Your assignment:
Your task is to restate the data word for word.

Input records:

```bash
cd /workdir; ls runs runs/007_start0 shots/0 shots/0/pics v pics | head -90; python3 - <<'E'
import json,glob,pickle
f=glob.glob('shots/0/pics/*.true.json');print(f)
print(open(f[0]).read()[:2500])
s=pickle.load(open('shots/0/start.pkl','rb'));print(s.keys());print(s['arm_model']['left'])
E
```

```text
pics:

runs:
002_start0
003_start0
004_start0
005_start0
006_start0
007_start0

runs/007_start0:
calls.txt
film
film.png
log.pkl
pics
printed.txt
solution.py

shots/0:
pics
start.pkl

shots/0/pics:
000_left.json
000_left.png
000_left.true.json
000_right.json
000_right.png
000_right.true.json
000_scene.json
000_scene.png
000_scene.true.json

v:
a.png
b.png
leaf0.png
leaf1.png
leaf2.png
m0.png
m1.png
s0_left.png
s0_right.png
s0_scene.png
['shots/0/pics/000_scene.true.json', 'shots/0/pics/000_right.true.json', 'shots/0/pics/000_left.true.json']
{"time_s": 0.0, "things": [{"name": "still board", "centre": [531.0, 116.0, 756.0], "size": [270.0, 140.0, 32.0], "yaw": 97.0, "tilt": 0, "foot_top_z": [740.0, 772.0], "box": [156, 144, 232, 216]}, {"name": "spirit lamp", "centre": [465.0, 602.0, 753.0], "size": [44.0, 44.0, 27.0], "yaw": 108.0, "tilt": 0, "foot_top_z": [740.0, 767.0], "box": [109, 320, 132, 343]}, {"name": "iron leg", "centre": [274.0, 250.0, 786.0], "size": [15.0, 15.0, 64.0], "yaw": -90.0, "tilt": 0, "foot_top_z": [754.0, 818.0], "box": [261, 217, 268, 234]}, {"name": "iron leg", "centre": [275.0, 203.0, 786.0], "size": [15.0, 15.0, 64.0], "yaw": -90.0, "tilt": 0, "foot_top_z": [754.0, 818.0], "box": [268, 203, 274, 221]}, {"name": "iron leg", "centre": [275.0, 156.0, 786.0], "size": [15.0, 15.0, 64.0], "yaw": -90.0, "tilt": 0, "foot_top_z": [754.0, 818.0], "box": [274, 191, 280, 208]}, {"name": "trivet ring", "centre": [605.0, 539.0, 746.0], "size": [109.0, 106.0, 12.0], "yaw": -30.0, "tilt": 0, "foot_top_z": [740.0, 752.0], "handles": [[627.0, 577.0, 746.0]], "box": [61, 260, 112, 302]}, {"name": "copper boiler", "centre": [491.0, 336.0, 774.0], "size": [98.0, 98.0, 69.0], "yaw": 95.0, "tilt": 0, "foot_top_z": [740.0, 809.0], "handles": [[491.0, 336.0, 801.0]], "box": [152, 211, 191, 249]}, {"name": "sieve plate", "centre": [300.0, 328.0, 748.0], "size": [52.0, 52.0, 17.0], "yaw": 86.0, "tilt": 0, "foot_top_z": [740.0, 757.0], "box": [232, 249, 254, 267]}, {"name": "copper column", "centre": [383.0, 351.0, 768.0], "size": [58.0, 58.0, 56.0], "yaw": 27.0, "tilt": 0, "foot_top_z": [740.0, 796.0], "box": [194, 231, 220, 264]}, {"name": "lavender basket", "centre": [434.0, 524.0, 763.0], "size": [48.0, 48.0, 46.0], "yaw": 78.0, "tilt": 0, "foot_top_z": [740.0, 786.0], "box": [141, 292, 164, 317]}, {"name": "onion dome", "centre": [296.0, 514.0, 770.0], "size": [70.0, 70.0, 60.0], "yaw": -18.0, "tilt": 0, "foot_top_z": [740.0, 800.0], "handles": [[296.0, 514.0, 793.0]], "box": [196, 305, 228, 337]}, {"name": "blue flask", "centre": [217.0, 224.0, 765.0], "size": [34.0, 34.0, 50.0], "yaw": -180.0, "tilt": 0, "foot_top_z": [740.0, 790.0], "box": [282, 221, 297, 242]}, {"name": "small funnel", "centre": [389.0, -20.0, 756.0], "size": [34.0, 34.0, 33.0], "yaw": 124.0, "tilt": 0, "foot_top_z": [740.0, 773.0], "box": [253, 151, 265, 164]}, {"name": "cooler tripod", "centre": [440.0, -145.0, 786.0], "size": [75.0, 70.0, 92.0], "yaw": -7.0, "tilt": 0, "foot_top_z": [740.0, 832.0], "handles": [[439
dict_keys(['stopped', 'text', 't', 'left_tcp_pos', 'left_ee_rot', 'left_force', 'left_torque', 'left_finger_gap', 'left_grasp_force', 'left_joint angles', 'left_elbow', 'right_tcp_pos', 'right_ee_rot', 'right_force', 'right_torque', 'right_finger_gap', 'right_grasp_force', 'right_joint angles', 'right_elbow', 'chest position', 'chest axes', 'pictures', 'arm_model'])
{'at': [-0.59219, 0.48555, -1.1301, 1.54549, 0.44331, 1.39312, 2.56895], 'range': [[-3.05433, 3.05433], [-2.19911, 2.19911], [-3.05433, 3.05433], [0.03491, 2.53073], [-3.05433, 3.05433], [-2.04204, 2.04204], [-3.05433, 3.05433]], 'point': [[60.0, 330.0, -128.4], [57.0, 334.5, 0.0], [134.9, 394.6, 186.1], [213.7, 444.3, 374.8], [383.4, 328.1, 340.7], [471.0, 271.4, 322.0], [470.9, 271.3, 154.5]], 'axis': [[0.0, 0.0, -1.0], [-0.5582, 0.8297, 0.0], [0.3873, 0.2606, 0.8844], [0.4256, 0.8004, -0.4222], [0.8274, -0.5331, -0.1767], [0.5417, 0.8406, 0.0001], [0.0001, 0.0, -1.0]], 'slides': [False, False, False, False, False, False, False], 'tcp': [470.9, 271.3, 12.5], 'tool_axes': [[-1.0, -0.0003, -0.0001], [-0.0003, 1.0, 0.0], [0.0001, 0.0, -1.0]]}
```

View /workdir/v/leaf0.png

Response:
```bash
cd /workdir; ls runs runs/007_start0 shots/0 shots/0/pics v pics | head -90; python3 - <<'E'
import json,glob,pickle
f=glob.glob('shots/0/pics/*.true.json');print(f)
print(open(f[0]).read()[:2500])
s=pickle.load(open('shots/0/start.pkl','rb'));print(s.keys());print(s['arm_model']['left'])
E
```

```text
pics:

runs:
002_start0
003_start0
004_start0
005_start0
006_start0
007_start0

runs/007_start0:
calls.txt
film
film.png
log.pkl
pics
printed.txt
solution.py

shots/0:
pics
start.pkl

shots/0/pics:
000_left.json
000_left.png
000_left.true.json
000_right.json
000_right.png
000_right.true.json
000_scene.json
000_scene.png
000_scene.true.json

v:
a.png
b.png
leaf0.png
leaf1.png
leaf2.png
m0.png
m1.png
s0_left.png
s0_right.png
s0_scene.png
['shots/0/pics/000_scene.true.json', 'shots/0/pics/000_right.true.json', 'shots/0/pics/000_left.true.json']
{"time_s": 0.0, "things": [{"name": "still board", "centre": [531.0, 116.0, 756.0], "size": [270.0, 140.0, 32.0], "yaw": 97.0, "tilt": 0, "foot_top_z": [740.0, 772.0], "box": [156, 144, 232, 216]}, {"name": "spirit lamp", "centre": [465.0, 602.0, 753.0], "size": [44.0, 44.0, 27.0], "yaw": 108.0, "tilt": 0, "foot_top_z": [740.0, 767.0], "box": [109, 320, 132, 343]}, {"name": "iron leg", "centre": [274.0, 250.0, 786.0], "size": [15.0, 15.0, 64.0], "yaw": -90.0, "tilt": 0, "foot_top_z": [754.0, 818.0], "box": [261, 217, 268, 234]}, {"name": "iron leg", "centre": [275.0, 203.0, 786.0], "size": [15.0, 15.0, 64.0], "yaw": -90.0, "tilt": 0, "foot_top_z": [754.0, 818.0], "box": [268, 203, 274, 221]}, {"name": "iron leg", "centre": [275.0, 156.0, 786.0], "size": [15.0, 15.0, 64.0], "yaw": -90.0, "tilt": 0, "foot_top_z": [754.0, 818.0], "box": [274, 191, 280, 208]}, {"name": "trivet ring", "centre": [605.0, 539.0, 746.0], "size": [109.0, 106.0, 12.0], "yaw": -30.0, "tilt": 0, "foot_top_z": [740.0, 752.0], "handles": [[627.0, 577.0, 746.0]], "box": [61, 260, 112, 302]}, {"name": "copper boiler", "centre": [491.0, 336.0, 774.0], "size": [98.0, 98.0, 69.0], "yaw": 95.0, "tilt": 0, "foot_top_z": [740.0, 809.0], "handles": [[491.0, 336.0, 801.0]], "box": [152, 211, 191, 249]}, {"name": "sieve plate", "centre": [300.0, 328.0, 748.0], "size": [52.0, 52.0, 17.0], "yaw": 86.0, "tilt": 0, "foot_top_z": [740.0, 757.0], "box": [232, 249, 254, 267]}, {"name": "copper column", "centre": [383.0, 351.0, 768.0], "size": [58.0, 58.0, 56.0], "yaw": 27.0, "tilt": 0, "foot_top_z": [740.0, 796.0], "box": [194, 231, 220, 264]}, {"name": "lavender basket", "centre": [434.0, 524.0, 763.0], "size": [48.0, 48.0, 46.0], "yaw": 78.0, "tilt": 0, "foot_top_z": [740.0, 786.0], "box": [141, 292, 164, 317]}, {"name": "onion dome", "centre": [296.0, 514.0, 770.0], "size": [70.0, 70.0, 60.0], "yaw": -18.0, "tilt": 0, "foot_top_z": [740.0, 800.0], "handles": [[296.0, 514.0, 793.0]], "box": [196, 305, 228, 337]}, {"name": "blue flask", "centre": [217.0, 224.0, 765.0], "size": [34.0, 34.0, 50.0], "yaw": -180.0, "tilt": 0, "foot_top_z": [740.0, 790.0], "box": [282, 221, 297, 242]}, {"name": "small funnel", "centre": [389.0, -20.0, 756.0], "size": [34.0, 34.0, 33.0], "yaw": 124.0, "tilt": 0, "foot_top_z": [740.0, 773.0], "box": [253, 151, 265, 164]}, {"name": "cooler tripod", "centre": [440.0, -145.0, 786.0], "size": [75.0, 70.0, 92.0], "yaw": -7.0, "tilt": 0, "foot_top_z": [740.0, 832.0], "handles": [[439
dict_keys(['stopped', 'text', 't', 'left_tcp_pos', 'left_ee_rot', 'left_force', 'left_torque', 'left_finger_gap', 'left_grasp_force', 'left_joint angles', 'left_elbow', 'right_tcp_pos', 'right_ee_rot', 'right_force', 'right_torque', 'right_finger_gap', 'right_grasp_force', 'right_joint angles', 'right_elbow', 'chest position', 'chest axes', 'pictures', 'arm_model'])
{'at': [-0.59219, 0.48555, -1.1301, 1.54549, 0.44331, 1.39312, 2.56895], 'range': [[-3.05433, 3.05433], [-2.19911, 2.19911], [-3.05433, 3.05433], [0.03491, 2.53073], [-3.05433, 3.05433], [-2.04204, 2.04204], [-3.05433, 3.05433]], 'point': [[60.0, 330.0, -128.4], [57.0, 334.5, 0.0], [134.9, 394.6, 186.1], [213.7, 444.3, 374.8], [383.4, 328.1, 340.7], [471.0, 271.4, 322.0], [470.9, 271.3, 154.5]], 'axis': [[0.0, 0.0, -1.0], [-0.5582, 0.8297, 0.0], [0.3873, 0.2606, 0.8844], [0.4256, 0.8004, -0.4222], [0.8274, -0.5331, -0.1767], [0.5417, 0.8406, 0.0001], [0.0001, 0.0, -1.0]], 'slides': [False, False, False, False, False, False, False], 'tcp': [470.9, 271.3, 12.5], 'tool_axes': [[-1.0, -0.0003, -0.0001], [-0.0003, 1.0, 0.0], [0.0001, 0.0, -1.0]]}
```

View /workdir/v/leaf0.png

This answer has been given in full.